“The River,” 1998. Photo courtesy of Karen Jamieson Dance, Vancouver, Canada.


In recent years, the role of culture in sustainability or sustainable development has emerged as a multifaceted topic of interest across a range of disciplines, with parallel attention in many policy and urban planning contexts. A call for a ‘cultural lens’ and the rise of a ‘four-pillar’ model of sustainability with four interconnected dimensions – environmental responsibility, economic health, social equity, and cultural vitality (Hawkes 2001) – are found in policy and planning documents in many countries (Duxbury and Jeannotte 2012). Including culture in sustainability is a paradigm-change-in-process (Duxbury, Cullen and Pascual 2012) and the subject of multidisciplinary research efforts (e.g. European COST Action IS1007: Investigating Cultural Sustainability, 2011-2015).

In the background of this movement, the way in which culture is considered within the context of urban development is also changing. Critiques of traditional ‘creative city’ approaches are growing, with heightened attention to the unsustainability of many creative city policy and planning strategies used as key frameworks for urban development (e.g., Duxbury et al. 2013; Kirchberg and Kagan 2013). While contributing to some interesting urban renewal and ‘economic re-invention’ strategies in many cities, these approaches have also tended to neglect issues of social equity and inclusion, spawned dislocation of existing artist/creative communities, and favoured ‘big and flashy’ globally circulating art products (exhibits, performances, artists) over nurturing approaches to ‘authentic’ local cultures and heritage. Furthermore, the transplant and implementation of the “creative industry, creative city” agenda in contexts outside of European and North American cities has been, in general, fraught with “ambiguities, tensions and ‘mistranslations’” (O’Connor and Kong, 2009: 1). While the ‘traditional’ creative city approach is still evident, it is no longer seen as the only path to creative urban renewal and economic development, and there is a growing need to propose and examine alternate approaches that are more culturally sensitive to local realities and issues; environmentally, socially, and economically sustainable; and attentive to issues of inclusion, justice, and multicultural realities.

Furthermore, we are also observing the rising importance of building “people-friendly cities” in which collaborative social processes, diverse knowledge and perspectives, and citizen participation in city planning are central and highly valued (Duxbury 2014). From this perspective, grassroots organizations, networks and multi-sector partnerships constitute key building blocks for decision-making, taking action, and ongoing monitoring and stewardship. And within this purview, new narratives and means of collaboration – new forms of sociability, exchange, cooperation, bonding, and joint endeavours – serve to stimulate experiments and innovate new pathways to interlink the socio-cultural, economic, environmental, and other dimensions of cities.

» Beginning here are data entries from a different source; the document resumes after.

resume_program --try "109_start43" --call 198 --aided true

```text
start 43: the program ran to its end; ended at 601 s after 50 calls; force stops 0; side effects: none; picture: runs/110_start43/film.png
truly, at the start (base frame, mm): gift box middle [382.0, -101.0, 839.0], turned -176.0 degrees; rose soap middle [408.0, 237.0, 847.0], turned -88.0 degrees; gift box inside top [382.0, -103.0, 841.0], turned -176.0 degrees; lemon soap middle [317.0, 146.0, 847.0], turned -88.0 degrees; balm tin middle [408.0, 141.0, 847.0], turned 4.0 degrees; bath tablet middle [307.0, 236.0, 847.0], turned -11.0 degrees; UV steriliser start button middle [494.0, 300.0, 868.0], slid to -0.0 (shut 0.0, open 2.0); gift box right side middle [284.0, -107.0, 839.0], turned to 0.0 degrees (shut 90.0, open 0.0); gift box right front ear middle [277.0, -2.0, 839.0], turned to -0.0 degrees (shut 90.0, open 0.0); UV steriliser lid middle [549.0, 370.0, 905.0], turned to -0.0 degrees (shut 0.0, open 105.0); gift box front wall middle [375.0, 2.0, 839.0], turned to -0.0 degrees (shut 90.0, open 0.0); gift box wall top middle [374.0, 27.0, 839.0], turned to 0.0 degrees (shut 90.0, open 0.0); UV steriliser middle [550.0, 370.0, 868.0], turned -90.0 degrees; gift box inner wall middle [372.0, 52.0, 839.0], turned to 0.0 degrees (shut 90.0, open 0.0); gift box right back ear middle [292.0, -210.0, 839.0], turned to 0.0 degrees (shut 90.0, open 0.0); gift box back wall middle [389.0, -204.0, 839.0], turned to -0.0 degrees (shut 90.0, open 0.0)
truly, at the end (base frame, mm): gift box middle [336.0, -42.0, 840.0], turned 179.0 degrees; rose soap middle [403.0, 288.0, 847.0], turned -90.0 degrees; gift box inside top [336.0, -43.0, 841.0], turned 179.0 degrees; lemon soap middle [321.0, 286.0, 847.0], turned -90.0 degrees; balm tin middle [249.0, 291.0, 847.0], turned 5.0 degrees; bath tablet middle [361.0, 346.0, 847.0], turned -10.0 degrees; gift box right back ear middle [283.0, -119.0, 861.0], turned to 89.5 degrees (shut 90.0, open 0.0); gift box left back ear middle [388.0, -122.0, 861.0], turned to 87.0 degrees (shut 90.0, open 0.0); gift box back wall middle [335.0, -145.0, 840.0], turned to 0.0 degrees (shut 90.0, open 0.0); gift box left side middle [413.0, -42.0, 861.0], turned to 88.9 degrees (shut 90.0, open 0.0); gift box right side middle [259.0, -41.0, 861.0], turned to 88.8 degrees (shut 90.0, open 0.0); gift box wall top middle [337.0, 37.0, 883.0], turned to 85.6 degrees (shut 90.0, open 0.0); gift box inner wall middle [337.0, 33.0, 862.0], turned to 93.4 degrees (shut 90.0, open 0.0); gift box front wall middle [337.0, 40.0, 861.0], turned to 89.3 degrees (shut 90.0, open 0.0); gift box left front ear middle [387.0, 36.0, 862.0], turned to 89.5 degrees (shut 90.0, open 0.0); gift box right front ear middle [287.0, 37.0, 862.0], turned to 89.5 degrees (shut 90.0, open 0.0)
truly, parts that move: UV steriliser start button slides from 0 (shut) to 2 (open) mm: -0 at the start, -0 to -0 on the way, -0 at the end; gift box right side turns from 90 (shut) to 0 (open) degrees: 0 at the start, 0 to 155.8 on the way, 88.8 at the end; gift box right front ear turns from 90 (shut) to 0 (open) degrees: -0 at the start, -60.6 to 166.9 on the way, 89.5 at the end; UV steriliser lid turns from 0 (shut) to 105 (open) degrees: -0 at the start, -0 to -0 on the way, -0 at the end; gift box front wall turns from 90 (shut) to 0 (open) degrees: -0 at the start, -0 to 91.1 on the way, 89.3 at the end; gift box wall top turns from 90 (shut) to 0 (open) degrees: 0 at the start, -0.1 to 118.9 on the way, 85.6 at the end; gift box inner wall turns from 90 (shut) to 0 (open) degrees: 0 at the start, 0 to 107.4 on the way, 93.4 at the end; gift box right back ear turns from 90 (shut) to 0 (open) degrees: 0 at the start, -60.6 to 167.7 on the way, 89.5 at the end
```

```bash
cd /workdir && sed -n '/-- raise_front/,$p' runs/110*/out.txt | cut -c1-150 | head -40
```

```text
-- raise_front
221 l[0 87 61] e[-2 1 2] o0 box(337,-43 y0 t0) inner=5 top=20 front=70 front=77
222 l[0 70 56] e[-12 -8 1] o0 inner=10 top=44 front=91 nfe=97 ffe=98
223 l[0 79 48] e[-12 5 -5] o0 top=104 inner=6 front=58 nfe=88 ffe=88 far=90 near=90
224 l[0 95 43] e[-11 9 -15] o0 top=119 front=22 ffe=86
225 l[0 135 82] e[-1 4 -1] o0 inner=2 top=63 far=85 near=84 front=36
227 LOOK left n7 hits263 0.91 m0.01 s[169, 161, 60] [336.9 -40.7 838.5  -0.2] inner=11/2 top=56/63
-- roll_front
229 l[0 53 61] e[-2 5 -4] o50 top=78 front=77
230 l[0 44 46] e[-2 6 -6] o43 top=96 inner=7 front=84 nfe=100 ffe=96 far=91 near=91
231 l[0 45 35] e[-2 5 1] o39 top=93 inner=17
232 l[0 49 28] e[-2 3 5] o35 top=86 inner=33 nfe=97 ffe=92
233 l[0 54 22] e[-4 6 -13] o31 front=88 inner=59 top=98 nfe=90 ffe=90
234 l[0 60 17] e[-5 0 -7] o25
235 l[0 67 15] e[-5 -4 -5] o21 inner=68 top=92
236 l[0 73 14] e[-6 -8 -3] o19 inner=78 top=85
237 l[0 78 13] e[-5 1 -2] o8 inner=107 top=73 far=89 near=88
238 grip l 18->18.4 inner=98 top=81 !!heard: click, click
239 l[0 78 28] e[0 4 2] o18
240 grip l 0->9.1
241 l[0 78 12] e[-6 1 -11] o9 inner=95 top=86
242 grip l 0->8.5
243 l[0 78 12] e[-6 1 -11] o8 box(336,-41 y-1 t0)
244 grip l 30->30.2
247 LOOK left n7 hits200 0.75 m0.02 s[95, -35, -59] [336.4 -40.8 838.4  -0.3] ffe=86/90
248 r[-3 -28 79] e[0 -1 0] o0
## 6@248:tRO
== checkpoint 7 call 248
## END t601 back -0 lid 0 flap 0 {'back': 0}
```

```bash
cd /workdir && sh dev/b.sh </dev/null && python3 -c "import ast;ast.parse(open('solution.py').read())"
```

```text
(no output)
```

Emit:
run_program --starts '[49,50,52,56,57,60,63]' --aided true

Meanwhile, many scholars are calling for a renewed perspective on sustainability that recognizes social relations, practices, and cultural meanings as heterogeneously entangled with the environment, thus opening up thinking about sustainability to the ideas and practices through which nature is experienced, used, and understood, and also to the development of a “cultural theory of sustainable urbanization” (Nadarajah and Yamamoto 2007: 11). Scholarly research and thinking about culture-nature relations (e.g. Brady and Phemister 2011), environmental art (e.g. Weintraub 2012), and aesthetics of sustainability and the environment (Kagan 2011; Blanc 2012) form essential building blocks to conceptualizing culture-environment links. However, strategies to link this work to ‘concrete’ policy/planning frameworks are still unclear.

Amidst growing concern about the need to go beyond ‘creative city’ intercity competition (Duxbury et al. 2013; Young and Stevenson 2013; Register 2006) and to invent strategies to involve artistic/cultural actors in fostering more sustainable cities (Duxbury 2013; Kirchberg and Kagan 2013), a new paradigm is being advanced through a wide range of grassroots and experimental initiatives. Many local governments have sought approaches to incorporate culture into sustainability policy/planning (Duxbury and Jeannotte 2011, 2012), but the contours of these frameworks are only now emerging. Artistic practices aimed at bringing environmental issues to the public’s attention or using the arts to improve the environment are growing (Curtis 2010; van Boeckel 2013), but knowledge about them is highly fractured.

These efforts are overarched by global cultural governance initiatives related to local cultural planning (Duxbury and Jeannotte 2013) and an array of international initiatives to include culture in post-2015 global development goals including, significantly, the 2013 UNESCO Hangzhou Congress “Culture: Key to Sustainable Development” (see UNESCO 2013), the series of international meetings following the Congress that have involved various agencies and actors within the UN system, and the international collaboration of non-governmental agencies promoting a human-rights based approach to development that recognizes the unique transformative power of culture (see

This project will provide concrete demonstrations and cross-sectoral consideration of the roles of artistic/cultural practices in the necessary societal transition to greater sustainability. In this project, both policy/planning and artistic practices will be conjointly examined and analysed to inform the design of symbiotic in situ systems of practice to build more culturally and environmentally aware sustainable cities.